Лежу в госпитальной палате, а вокруг жизнь.
Пишет знакомая девица:

"- Почему они не поклонились? – возмущенно спросила я, когда на сцену вышли чтецы и сямисэн-мэны.
- Потому что их как бы нет, - объяснила Глория.
«Как бы нет» кукловодов, на каждую куклу приходится несколько фигур в мешках, и только в третьем акте с двух соколов снимают колпачки – это мастера, которые проводят самую сложную финальную сцену, но их всё равно «как бы нет», они никогда не смотрят в зал.
Поначалу немного смешно – когда одну куклу ведут три человека, это смахивает на групповое изнасилование.
Поначалу очень смешно – когда на экране под сценой зелёными буквами загораются высокопарные фразы про «умереть вместе» и «прическа растрепалась, пояс развязался. печальная картина.». И много ещё забавного для европейца, но где-то во втором акте я перестала видеть и кукловодов, и зелёные буквы.

Кукольная женщина сидит на веранде, прикрыв подолом кукольного мужчину, который прячется под настилом. «Мы умрем?» - говорит она, глядя в пространство, и он берёт её маленькую белую ступню и проводит по своему горлу. (Потом я, конечно, узнаю, что кукольным женщинам в японском театре ног не полагается, и только специально для этого спектакля кукле О-Хацу выдали одну)
Наступает ночь, фонарь гаснет, куклы собираются бежать, но боятся открыть скрипучую дверь. Служанка высекает огонь, и в такт со звуками огнива они всё-таки открывают эту дверь и бегут, и падают в темноте, запутываясь в одеждах, и где-то среди нелепых движений ненадолго перестают быть куклами.

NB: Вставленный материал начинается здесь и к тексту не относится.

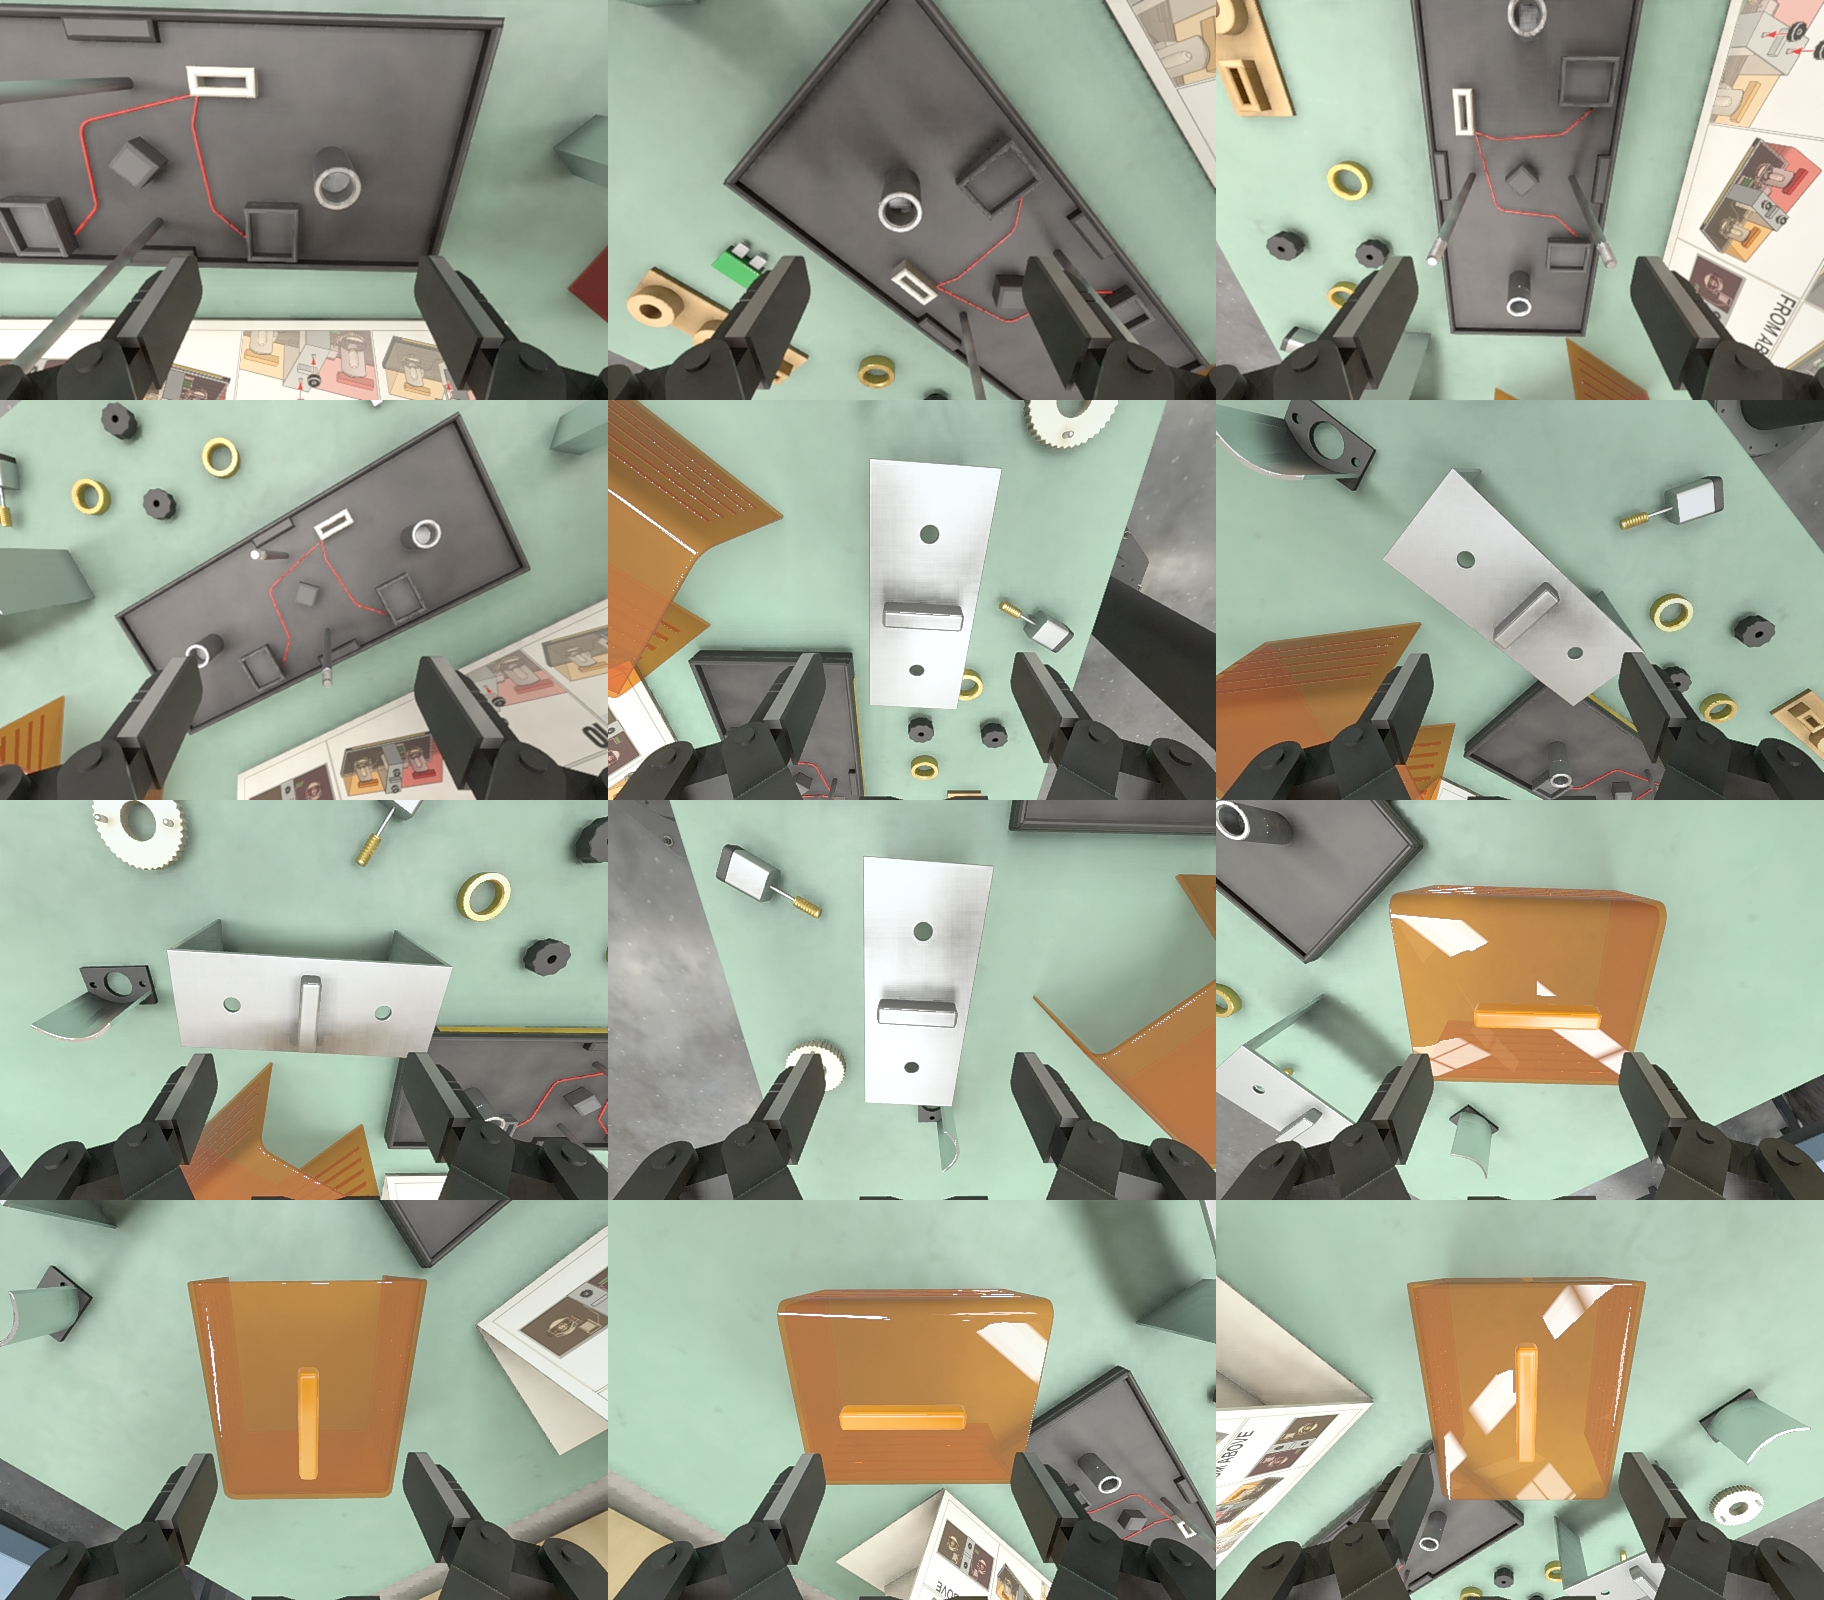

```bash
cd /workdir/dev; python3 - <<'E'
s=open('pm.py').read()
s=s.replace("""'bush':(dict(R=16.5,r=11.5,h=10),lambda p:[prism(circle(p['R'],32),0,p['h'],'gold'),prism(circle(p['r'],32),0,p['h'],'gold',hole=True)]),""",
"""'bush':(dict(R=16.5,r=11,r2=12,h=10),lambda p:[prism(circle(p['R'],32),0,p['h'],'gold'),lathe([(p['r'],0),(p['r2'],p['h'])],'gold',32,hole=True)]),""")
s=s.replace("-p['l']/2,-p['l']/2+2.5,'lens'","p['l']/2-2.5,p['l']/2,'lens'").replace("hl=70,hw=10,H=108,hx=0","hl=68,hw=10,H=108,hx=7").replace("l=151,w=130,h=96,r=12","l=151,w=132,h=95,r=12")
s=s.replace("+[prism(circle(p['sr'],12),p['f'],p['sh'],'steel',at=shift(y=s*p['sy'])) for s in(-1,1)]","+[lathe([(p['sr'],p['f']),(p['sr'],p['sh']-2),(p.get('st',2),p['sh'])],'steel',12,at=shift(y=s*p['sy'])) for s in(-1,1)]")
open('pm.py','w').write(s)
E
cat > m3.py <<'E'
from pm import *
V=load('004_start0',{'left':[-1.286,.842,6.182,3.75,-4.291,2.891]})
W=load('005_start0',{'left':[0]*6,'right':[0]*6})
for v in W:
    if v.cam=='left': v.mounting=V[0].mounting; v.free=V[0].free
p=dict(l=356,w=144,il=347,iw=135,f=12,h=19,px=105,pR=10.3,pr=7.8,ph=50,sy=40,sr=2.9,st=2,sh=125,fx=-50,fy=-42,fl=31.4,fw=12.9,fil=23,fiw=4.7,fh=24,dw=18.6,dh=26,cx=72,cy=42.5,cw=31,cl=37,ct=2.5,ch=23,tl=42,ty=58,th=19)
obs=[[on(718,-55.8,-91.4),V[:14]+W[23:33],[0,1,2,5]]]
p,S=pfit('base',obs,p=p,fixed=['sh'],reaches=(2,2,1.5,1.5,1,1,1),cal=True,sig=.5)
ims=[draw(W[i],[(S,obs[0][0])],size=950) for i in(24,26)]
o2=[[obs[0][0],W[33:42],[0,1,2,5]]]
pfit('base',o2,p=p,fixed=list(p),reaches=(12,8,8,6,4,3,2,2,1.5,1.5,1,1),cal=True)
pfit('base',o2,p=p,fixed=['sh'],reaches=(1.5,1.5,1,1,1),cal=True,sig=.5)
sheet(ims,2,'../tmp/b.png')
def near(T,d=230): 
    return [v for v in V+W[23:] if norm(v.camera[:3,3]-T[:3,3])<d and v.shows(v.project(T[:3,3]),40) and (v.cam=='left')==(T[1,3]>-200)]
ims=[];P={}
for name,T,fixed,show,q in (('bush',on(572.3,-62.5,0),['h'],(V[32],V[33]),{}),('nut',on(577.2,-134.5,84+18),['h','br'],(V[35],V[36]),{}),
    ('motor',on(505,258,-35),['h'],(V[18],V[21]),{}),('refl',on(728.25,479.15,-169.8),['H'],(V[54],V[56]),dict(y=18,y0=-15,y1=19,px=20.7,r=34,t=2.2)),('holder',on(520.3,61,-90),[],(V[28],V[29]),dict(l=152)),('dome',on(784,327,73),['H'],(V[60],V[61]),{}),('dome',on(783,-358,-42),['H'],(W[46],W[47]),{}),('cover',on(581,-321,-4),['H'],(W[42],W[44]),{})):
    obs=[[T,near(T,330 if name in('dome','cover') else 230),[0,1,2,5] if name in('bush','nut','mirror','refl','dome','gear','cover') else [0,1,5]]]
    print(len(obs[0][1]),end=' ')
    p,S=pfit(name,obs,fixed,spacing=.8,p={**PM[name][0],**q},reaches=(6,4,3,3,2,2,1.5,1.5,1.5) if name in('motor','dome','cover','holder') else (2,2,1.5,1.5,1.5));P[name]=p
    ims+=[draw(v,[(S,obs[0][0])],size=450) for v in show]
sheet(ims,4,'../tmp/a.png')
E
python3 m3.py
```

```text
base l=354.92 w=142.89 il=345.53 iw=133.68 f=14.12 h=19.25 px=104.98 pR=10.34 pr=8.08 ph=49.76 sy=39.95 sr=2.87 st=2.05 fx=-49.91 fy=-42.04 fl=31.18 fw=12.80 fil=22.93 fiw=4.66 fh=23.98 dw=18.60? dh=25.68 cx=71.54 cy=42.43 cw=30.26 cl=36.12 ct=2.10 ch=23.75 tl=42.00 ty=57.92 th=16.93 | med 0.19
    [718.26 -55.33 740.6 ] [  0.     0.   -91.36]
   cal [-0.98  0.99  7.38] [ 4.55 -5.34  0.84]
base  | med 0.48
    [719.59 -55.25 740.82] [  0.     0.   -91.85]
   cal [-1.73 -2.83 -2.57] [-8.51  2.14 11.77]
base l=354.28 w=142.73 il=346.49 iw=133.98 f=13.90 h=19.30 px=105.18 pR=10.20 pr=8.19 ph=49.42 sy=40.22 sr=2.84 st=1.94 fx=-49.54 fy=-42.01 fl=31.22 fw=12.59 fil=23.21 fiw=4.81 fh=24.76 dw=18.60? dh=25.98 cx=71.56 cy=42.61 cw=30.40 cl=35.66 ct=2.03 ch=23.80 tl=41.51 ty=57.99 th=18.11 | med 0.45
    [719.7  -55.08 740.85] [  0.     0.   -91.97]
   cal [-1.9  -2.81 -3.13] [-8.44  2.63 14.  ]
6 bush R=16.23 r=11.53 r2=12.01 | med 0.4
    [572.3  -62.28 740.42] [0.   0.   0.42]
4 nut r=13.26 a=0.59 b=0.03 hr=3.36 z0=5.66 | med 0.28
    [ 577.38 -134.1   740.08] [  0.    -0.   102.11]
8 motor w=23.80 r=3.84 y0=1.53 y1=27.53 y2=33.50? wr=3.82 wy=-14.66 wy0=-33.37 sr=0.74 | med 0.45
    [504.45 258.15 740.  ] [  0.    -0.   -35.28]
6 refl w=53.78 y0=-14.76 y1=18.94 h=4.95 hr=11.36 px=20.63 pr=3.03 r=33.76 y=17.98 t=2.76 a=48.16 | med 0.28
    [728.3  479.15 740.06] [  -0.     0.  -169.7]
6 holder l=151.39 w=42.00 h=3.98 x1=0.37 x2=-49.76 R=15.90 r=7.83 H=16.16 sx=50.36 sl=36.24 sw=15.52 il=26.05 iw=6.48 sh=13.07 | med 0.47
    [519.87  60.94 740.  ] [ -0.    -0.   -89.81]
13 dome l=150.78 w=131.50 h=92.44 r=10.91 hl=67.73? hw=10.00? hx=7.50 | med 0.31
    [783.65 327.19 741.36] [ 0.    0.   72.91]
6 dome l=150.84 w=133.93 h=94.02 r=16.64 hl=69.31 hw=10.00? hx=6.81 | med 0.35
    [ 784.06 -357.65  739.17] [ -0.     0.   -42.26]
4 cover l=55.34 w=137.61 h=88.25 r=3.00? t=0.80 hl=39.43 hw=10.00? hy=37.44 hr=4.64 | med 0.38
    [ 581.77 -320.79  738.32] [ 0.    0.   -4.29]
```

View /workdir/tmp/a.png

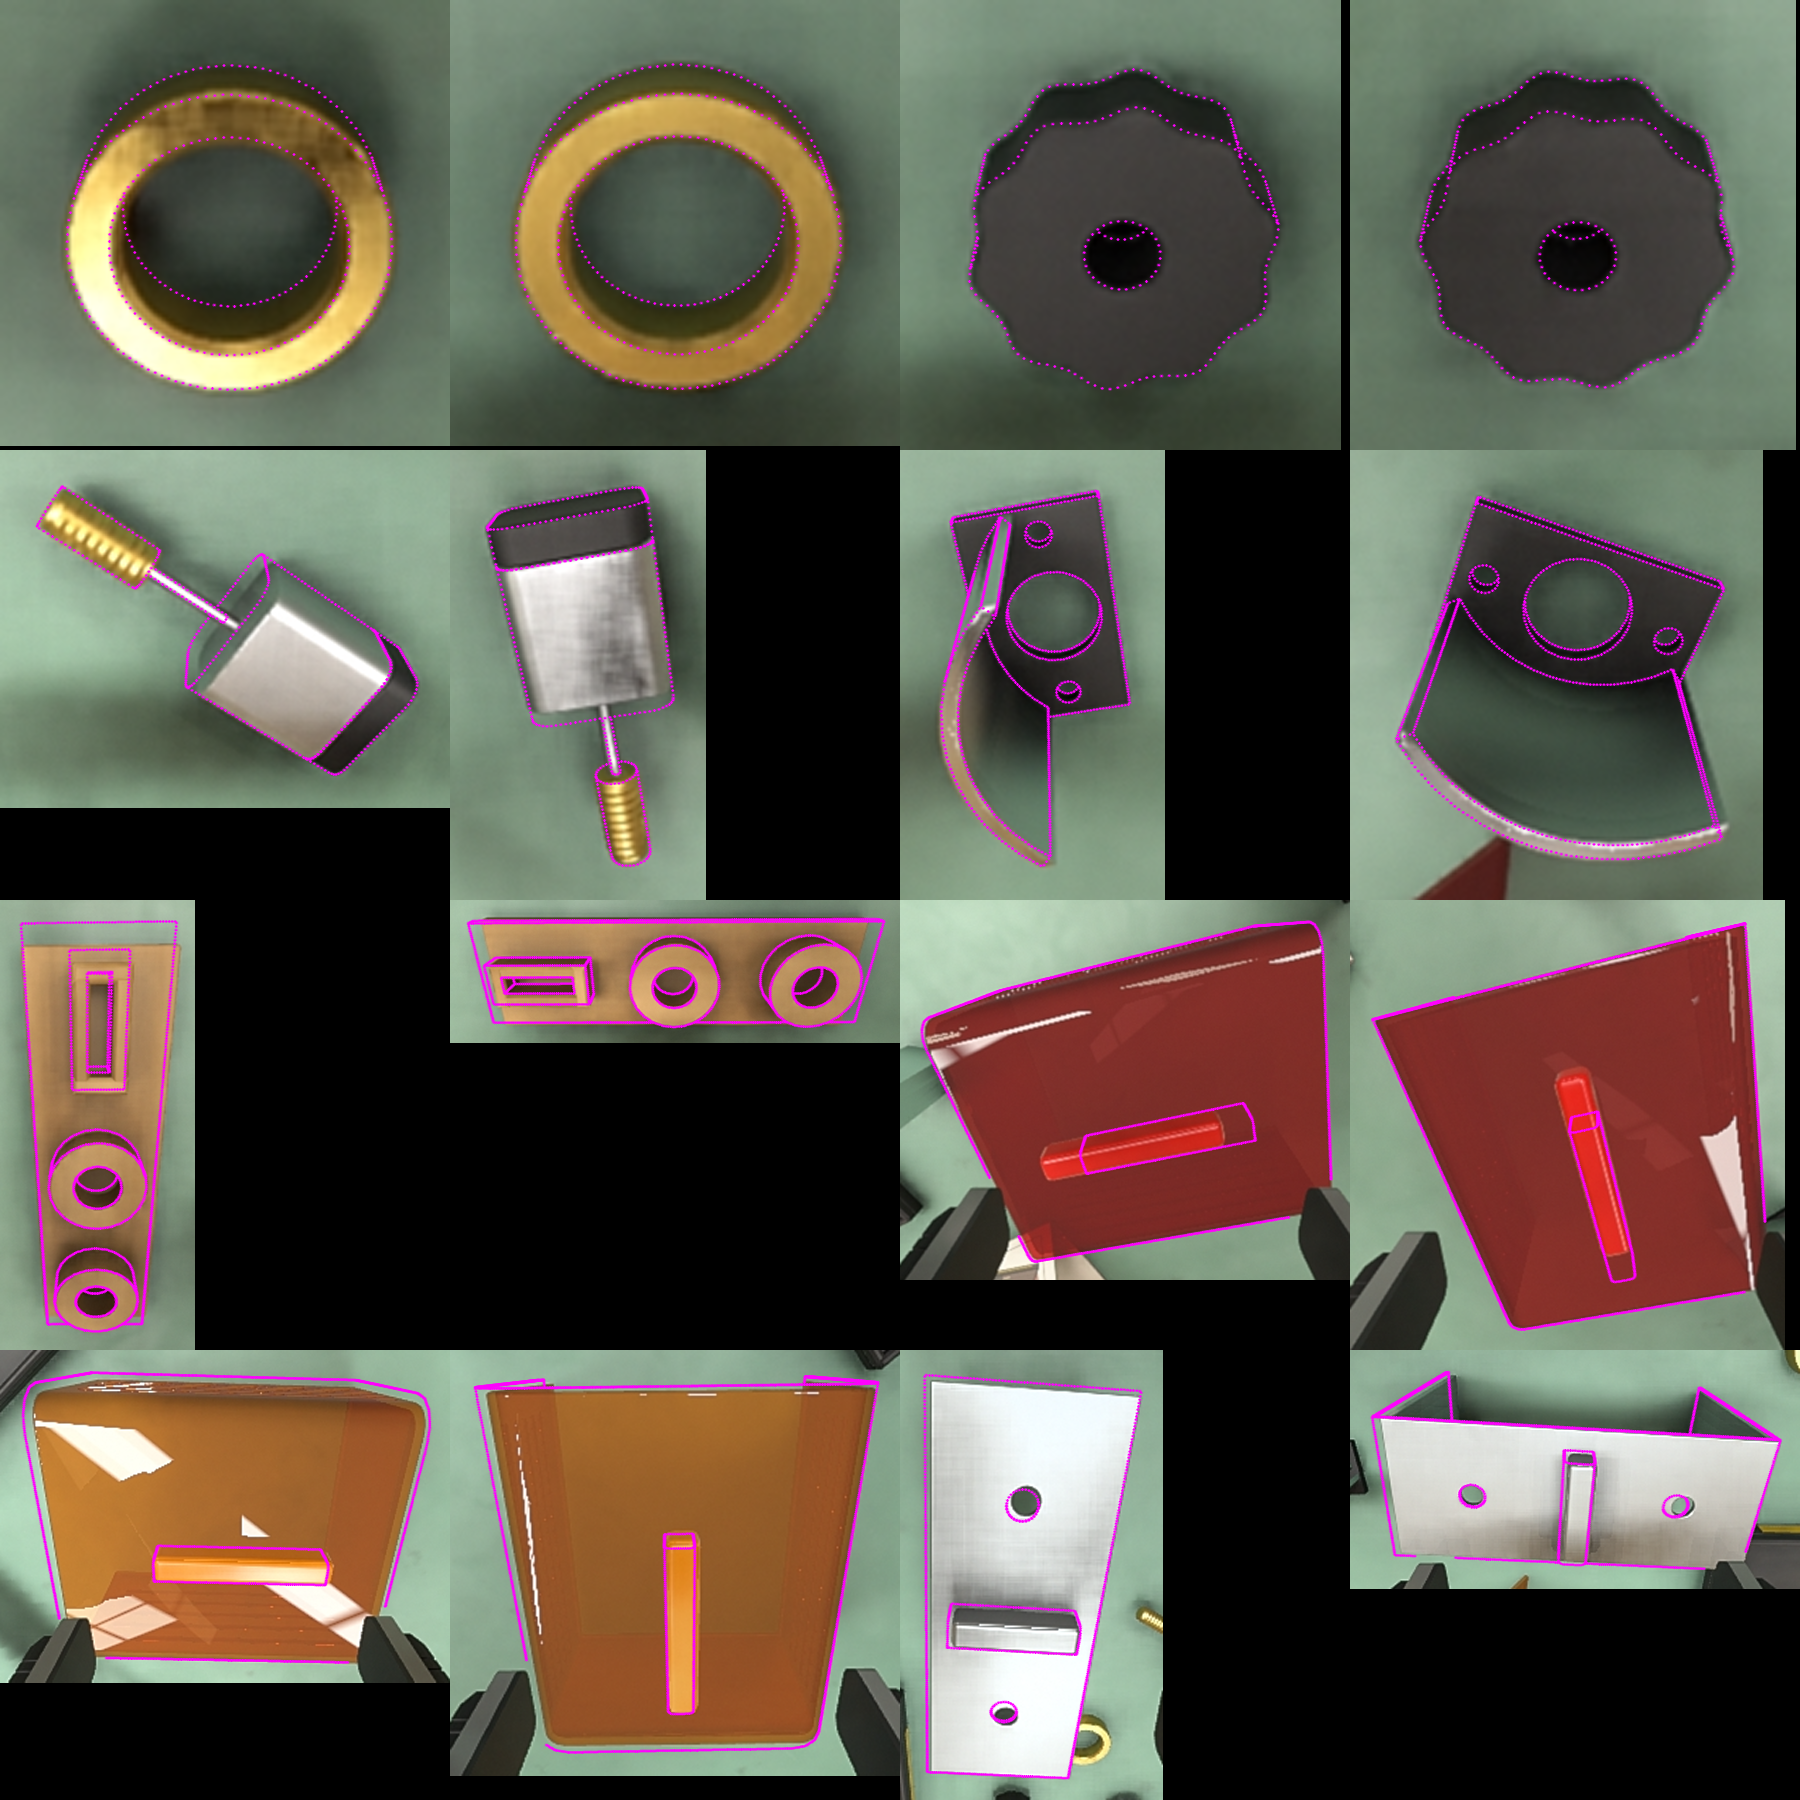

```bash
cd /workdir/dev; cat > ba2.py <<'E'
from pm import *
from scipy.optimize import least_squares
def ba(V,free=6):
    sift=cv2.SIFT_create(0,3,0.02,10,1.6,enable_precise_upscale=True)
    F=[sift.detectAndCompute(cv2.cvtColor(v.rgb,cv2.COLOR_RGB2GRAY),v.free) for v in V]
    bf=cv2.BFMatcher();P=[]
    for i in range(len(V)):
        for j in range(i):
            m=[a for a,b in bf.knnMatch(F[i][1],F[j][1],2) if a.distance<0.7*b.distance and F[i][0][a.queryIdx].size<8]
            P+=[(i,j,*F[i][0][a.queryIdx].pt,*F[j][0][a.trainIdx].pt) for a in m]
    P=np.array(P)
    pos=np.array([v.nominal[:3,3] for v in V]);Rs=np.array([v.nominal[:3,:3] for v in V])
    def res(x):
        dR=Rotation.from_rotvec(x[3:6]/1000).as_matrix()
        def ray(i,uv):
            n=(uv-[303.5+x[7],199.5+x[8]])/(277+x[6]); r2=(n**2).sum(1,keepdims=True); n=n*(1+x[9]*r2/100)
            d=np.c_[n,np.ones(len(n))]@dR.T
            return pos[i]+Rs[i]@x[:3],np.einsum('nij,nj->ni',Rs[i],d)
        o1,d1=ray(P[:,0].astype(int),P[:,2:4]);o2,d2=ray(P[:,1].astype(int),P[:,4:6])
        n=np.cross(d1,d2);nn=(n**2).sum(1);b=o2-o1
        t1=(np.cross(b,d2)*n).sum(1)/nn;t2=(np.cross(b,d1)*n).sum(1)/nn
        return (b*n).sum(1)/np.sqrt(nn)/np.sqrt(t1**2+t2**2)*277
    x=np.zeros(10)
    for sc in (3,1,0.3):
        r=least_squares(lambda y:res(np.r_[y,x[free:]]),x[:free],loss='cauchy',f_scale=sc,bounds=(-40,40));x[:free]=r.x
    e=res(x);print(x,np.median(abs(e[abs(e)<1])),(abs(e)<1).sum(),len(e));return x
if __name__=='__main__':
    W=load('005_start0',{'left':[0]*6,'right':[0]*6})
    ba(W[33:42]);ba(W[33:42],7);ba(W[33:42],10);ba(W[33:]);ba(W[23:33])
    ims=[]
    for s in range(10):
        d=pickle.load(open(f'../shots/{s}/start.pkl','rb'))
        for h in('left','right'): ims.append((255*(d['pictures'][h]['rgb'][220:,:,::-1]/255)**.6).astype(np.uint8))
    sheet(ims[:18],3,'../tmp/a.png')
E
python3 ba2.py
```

Потом они стоят, а мимо плывут мосты и рощи. «Что это за два всполоха там, в небе?», спрашивает она, и я заботливо смотрю в бинокль: «да это две тряпочки на палках!», но он опережает меня, отвечая: «это две наши души улетают». Они говорят друг другу вещи, которые невозможно процитировать, потому что произносить такое разрешено только куклам.

И, пожалуй, старикам. Я однажды слышала, как один очень пожилой и уже немного нездешний писатель сказал кому-то «деточка, я вдруг понял… я вдруг понял, в чём наша беда: мы никогда не были на небесах, и все наши песни – земные». Я подумала, что скажи такое человек лет на сорок моложе, была бы чудовищная пошлость, а в его устах это правда, которую невозможно повторить, но можно прожить.
И с этими куклами можно прожить их последнюю ночь, и храмовый колокол, и последнее движение, которым мужчина проводит по своему горлу мечом - точно так же, как недавно - маленькой белой ступнёй О-Хацу."